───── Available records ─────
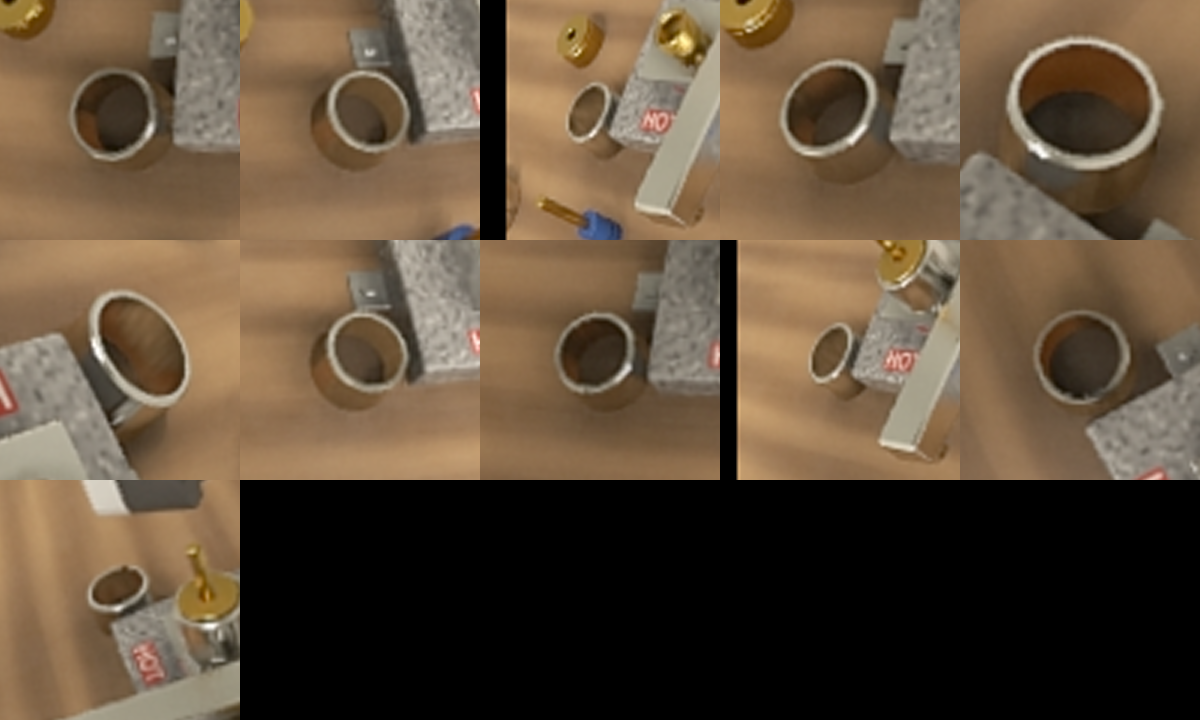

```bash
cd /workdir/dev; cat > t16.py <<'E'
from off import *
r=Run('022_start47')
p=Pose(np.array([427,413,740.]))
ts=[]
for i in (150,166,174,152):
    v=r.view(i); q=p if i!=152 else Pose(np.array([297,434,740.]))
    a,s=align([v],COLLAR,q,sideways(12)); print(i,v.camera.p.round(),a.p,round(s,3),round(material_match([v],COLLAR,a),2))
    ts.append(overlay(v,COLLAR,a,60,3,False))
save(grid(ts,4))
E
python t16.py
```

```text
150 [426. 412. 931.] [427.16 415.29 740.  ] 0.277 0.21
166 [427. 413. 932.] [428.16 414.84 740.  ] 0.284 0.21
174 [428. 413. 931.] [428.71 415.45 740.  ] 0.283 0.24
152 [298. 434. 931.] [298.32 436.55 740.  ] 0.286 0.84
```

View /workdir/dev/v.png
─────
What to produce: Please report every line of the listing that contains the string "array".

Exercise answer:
p=Pose(np.array([427,413,740.]))
    v=r.view(i); q=p if i!=152 else Pose(np.array([297,434,740.]))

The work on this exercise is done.